Selain sektor wisata olahraga, industri olahraga dunia juga terus berkembang dengan nilai mencapai US$521 miliar atau sekitar Rp8.000 triliun, dan diproyeksikan tumbuh hingga 25 persen pada 2032.

Untuk memanfaatkan peluang tersebut, Kemenpora mendorong penyelenggaraan lebih banyak kompetisi olahraga yang mampu menggerakkan sektor ekonomi lain seperti perhotelan, transportasi, kuliner, perdagangan, hingga usaha mikro dan ekonomi kreatif.

Salah satu contohnya adalah meningkatnya penyelenggaraan lomba lari di berbagai daerah. Saat ini terdapat sekitar 104 event maraton di Indonesia yang melibatkan lebih dari 10 juta pelari, sehingga menciptakan permintaan terhadap perlengkapan olahraga, akomodasi, serta berbagai layanan pendukung lainnya.

Erick Thohir juga mencontohkan penyelenggaraan ajang internasional seperti MotoGP Mandalika yang telah menghasilkan dampak ekonomi sekitar Rp4,9 triliun.

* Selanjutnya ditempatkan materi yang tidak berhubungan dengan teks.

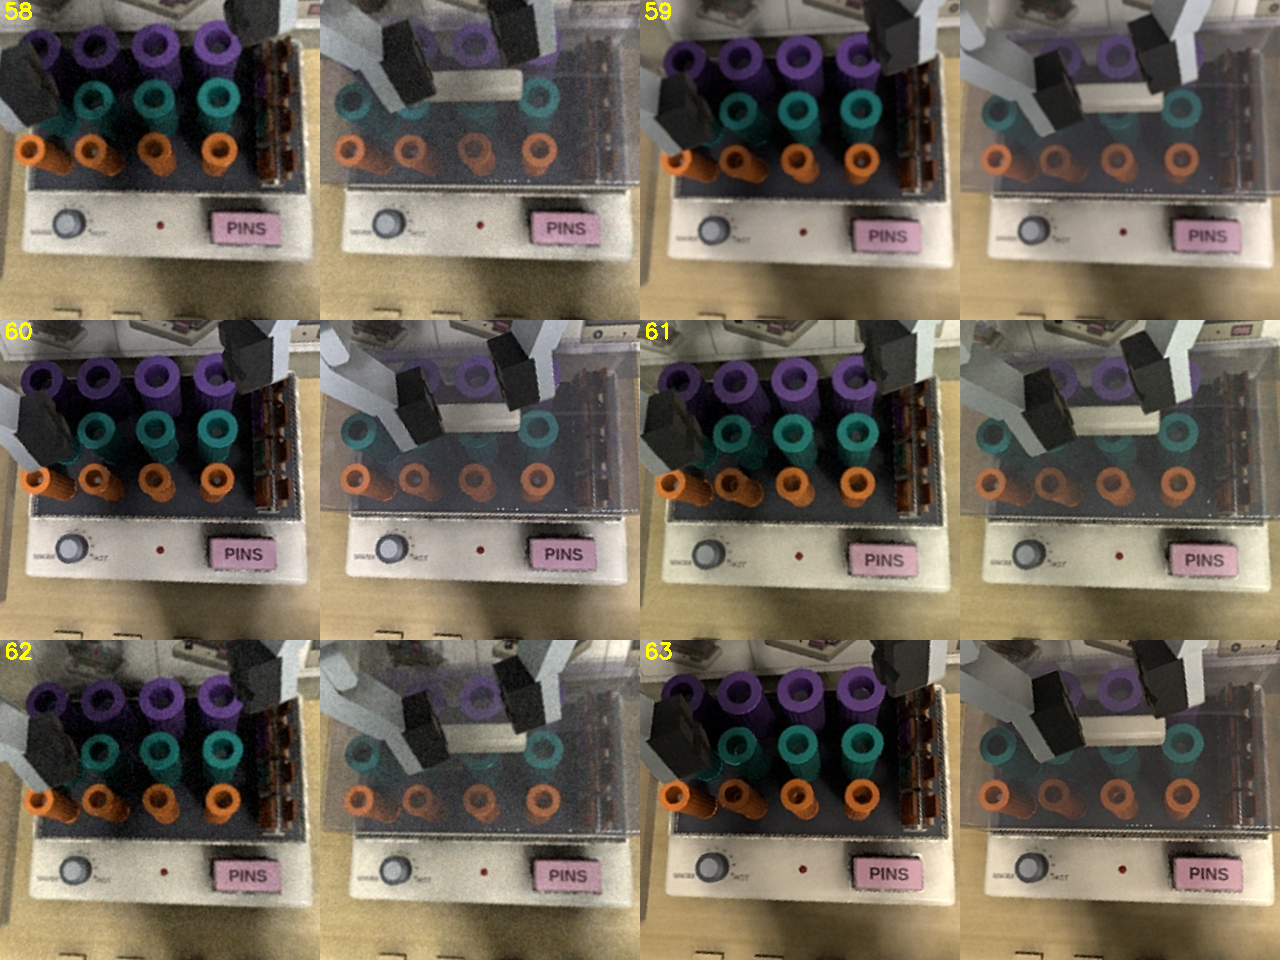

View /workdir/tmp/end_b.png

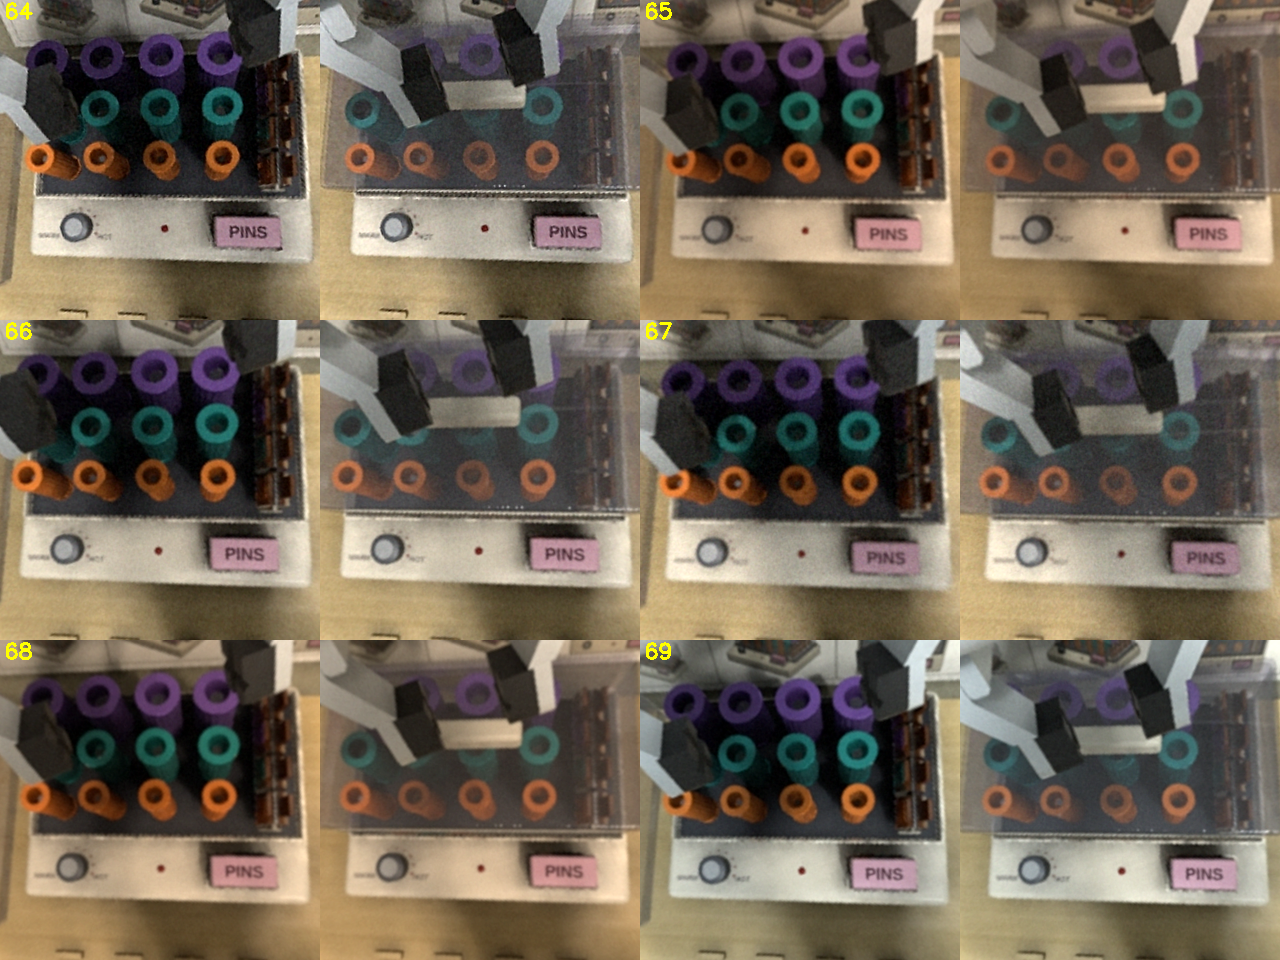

Kehadiran event tersebut turut mendorong pertumbuhan usaha kuliner, penginapan, investasi vila, hingga peningkatan kunjungan wisata ke destinasi lain di sekitar kawasan Mandalika.

Menurutnya, efek berganda (multiplier effect) dari penyelenggaraan event olahraga menjadi alasan pemerintah terus memperkuat ekosistem olahraga nasional melalui kolaborasi lintas kementerian, pemerintah daerah, dan sektor swasta.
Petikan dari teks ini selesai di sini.